Law professor Eric Muller, who has served on the UNC Press Board of Governors for a decade and as its chair for the past six years, has not been reappointed for a third term.
The UNC System Board of Governors — which makes appointments to the scholarly publishing house’s board — declined to consider Muller’s candidacy at its meeting in May despite his nomination winning unanimous approval from the existing members of the UNC Press board.
Muller was one of three incumbent members recommended by the UNC Press board and Chancellor Kevin Guskiewicz, who submitted the slate to the system’s Board of Governors for consideration. The Board of Governors approved the reappointments of N.C. State biology professor Linda Hanley-Bowdoin and Elizabeth Engelhardt, UNC’s senior associate dean for fine arts and humanities, to five-year terms, but it did not take up Muller’s candidacy.
Muller said that he was “surprised and disappointed” by the Board of Governors’ refusal to act on his reappointment and that neither he nor the UNC Press board had been given a reason for “singling me out in this unprecedented way.”

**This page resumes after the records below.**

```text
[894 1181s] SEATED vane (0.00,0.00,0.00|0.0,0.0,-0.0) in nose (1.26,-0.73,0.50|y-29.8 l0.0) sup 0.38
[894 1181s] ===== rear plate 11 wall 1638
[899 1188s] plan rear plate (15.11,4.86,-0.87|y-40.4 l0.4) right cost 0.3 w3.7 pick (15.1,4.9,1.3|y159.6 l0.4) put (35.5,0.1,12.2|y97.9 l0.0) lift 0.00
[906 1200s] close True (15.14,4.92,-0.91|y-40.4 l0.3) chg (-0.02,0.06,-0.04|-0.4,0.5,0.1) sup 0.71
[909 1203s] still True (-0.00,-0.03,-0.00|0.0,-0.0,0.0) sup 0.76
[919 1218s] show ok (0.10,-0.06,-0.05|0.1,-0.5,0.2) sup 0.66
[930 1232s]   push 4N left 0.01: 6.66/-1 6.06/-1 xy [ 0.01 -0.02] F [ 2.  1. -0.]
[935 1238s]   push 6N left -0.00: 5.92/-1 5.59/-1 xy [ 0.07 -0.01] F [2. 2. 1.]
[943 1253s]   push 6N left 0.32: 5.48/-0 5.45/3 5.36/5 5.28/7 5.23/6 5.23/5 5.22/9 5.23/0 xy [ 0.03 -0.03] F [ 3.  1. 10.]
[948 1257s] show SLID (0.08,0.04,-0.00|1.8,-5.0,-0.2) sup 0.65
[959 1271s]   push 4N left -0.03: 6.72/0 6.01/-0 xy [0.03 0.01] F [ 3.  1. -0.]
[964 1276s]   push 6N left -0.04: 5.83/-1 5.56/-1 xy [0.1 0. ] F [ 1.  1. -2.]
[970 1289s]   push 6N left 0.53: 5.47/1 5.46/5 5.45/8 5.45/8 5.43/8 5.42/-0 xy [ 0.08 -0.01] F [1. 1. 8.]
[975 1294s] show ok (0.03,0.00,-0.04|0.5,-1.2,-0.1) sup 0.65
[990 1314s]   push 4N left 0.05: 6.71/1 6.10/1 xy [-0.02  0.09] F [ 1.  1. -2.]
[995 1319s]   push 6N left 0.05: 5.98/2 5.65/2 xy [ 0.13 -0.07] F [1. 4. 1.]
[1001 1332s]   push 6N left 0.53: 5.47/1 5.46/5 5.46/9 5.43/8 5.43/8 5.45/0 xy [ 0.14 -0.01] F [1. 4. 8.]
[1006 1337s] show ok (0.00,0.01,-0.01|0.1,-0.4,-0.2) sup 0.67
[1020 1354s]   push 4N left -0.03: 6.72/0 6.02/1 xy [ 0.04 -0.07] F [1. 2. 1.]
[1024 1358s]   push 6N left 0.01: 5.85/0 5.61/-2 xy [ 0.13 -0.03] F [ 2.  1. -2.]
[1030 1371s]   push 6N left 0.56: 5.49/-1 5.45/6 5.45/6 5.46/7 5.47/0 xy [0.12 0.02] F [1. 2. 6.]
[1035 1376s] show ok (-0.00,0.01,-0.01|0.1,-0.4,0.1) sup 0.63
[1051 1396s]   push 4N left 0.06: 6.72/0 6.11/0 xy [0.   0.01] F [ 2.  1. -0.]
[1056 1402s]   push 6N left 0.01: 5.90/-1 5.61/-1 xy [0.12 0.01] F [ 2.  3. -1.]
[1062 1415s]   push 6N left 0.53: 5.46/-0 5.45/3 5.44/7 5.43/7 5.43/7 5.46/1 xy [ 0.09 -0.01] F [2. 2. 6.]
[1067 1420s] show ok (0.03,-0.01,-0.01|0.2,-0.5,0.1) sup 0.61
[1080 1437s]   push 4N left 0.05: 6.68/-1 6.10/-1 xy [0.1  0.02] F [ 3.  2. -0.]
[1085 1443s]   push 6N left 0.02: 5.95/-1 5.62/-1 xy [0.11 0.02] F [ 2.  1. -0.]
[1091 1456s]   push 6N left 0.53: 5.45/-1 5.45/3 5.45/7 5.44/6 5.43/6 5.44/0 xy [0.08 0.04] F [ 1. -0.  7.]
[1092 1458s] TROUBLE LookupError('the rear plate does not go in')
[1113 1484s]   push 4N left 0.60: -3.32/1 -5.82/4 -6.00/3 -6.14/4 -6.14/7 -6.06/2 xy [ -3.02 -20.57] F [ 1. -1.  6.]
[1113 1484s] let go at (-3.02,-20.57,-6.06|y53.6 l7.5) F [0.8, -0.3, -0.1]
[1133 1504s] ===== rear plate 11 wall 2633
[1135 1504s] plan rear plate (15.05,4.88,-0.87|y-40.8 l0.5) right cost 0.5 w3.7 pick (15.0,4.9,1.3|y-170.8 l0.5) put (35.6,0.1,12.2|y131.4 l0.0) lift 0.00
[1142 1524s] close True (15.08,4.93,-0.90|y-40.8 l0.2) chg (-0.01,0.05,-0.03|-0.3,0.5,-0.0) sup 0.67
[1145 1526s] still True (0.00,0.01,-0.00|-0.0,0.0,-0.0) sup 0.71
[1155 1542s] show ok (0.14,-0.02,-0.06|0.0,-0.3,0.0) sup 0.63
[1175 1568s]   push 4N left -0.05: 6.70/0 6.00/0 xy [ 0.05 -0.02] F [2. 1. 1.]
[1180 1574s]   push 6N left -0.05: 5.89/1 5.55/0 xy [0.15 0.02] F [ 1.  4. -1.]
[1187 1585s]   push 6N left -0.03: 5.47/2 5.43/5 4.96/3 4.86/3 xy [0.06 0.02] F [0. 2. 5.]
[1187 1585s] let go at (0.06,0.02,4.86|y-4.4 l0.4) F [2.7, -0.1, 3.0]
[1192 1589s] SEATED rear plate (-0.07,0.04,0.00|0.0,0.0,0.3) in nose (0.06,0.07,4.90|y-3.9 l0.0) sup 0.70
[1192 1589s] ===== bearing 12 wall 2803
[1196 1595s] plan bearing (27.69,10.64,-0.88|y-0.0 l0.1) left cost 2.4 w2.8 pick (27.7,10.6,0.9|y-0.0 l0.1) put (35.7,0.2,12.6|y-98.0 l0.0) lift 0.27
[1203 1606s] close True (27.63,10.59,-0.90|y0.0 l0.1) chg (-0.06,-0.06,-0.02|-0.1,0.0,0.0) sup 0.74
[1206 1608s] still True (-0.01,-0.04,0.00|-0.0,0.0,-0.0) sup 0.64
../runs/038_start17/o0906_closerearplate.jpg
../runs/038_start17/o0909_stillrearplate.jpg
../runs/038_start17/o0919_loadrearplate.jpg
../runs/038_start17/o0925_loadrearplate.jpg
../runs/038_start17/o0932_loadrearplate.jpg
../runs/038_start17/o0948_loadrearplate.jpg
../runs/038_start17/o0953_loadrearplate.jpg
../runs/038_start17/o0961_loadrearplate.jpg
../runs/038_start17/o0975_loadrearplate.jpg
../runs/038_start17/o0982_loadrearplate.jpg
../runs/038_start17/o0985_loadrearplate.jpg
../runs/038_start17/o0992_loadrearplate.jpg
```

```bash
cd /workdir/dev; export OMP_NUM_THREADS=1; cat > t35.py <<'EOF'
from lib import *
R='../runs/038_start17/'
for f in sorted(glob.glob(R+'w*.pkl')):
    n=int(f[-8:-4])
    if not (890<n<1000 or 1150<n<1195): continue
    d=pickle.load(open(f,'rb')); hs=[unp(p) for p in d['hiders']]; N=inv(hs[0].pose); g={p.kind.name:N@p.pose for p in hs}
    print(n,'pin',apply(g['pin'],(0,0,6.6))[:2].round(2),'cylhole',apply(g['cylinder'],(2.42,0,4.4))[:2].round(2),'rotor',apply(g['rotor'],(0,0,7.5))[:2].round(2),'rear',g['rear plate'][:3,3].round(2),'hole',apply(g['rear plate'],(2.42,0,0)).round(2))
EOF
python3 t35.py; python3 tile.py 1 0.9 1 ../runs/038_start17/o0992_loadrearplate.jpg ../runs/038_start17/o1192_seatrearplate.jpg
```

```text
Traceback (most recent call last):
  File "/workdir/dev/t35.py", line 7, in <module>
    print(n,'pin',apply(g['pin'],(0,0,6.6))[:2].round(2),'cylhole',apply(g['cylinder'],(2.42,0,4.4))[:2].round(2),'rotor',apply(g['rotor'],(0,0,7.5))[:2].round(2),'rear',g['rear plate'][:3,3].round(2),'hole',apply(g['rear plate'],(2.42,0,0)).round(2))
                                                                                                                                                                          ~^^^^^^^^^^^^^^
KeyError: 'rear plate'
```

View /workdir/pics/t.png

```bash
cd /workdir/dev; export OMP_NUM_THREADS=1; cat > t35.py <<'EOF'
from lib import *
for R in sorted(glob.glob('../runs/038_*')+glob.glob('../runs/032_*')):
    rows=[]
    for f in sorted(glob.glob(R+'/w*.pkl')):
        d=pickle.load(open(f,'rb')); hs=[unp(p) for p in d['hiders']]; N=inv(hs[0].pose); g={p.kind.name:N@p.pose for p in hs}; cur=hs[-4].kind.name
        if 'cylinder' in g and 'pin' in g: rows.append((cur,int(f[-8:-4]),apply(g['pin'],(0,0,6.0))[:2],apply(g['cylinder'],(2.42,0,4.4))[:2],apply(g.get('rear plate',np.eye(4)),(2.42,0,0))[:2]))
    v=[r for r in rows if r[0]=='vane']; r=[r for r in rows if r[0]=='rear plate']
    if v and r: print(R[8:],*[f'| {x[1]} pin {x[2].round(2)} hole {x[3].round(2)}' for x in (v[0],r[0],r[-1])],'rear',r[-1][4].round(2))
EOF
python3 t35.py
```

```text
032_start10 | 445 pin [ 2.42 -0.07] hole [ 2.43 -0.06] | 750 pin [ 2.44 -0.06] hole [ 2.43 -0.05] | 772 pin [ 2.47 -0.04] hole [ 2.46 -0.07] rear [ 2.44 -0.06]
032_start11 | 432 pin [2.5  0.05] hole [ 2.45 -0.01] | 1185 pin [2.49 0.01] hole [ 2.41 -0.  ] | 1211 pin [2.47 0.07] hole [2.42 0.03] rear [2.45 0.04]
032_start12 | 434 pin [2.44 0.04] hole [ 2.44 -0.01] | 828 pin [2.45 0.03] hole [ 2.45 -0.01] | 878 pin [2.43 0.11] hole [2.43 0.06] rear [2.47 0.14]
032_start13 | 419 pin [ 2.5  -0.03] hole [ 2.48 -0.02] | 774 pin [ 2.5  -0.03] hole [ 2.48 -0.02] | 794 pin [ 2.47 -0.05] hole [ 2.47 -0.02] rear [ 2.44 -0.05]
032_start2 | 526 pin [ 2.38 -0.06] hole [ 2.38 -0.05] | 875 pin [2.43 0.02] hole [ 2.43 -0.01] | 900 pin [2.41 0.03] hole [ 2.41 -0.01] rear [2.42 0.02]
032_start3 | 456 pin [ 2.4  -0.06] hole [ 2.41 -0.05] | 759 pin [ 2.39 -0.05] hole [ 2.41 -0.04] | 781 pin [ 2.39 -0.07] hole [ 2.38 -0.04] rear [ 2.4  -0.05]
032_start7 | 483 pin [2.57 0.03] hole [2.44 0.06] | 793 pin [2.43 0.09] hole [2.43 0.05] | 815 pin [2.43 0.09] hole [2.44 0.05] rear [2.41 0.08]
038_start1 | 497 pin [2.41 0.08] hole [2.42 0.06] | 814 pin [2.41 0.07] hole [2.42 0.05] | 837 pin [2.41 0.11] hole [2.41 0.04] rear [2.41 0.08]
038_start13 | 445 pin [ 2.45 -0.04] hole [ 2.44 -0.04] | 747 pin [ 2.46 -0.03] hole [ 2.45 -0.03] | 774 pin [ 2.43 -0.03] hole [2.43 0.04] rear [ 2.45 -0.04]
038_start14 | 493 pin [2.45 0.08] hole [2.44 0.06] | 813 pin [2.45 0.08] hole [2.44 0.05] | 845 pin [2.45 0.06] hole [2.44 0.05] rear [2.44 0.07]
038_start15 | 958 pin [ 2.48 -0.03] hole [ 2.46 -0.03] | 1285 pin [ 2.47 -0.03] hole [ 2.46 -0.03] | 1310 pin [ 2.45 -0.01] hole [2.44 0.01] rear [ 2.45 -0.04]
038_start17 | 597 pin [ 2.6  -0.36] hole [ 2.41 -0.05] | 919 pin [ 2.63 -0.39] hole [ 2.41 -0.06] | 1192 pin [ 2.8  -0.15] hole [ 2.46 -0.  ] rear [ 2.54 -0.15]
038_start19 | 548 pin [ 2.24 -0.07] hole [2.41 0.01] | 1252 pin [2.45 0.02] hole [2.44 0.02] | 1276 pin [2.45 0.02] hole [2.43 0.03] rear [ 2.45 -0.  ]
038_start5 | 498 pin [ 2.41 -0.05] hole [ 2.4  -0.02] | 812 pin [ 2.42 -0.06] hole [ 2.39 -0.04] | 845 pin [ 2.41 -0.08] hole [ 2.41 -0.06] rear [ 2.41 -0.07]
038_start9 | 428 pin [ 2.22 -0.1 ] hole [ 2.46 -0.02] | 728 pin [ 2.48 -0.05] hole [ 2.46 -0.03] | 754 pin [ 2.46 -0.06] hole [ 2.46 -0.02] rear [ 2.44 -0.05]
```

But Muller, who is the Dan K. Moore Distinguished Professor of law in jurisprudence and ethics, has been outspoken on issues of race and reckoning; he noted as such in a statement he posted on Twitter, where he addressed the idea that the system’s Board of Governors’ inaction may have been politically motivated.
“I would hate to think it had something to do with my public commentary in recent years on matters of law, race, and history, such as the law on removal of Confederate monuments, the abortive $2.5 million legal settlement with the Sons of Confederate Veterans, the moratorium on renaming UNC buildings, or the removal of the portrait of slave-trading Judge Thomas Ruffin from the courtroom of our state’s highest court. I would hate to think it had something to do with my focusing public attention on ways in which the law has ignored and harmed the interests of African-Americans — and still does.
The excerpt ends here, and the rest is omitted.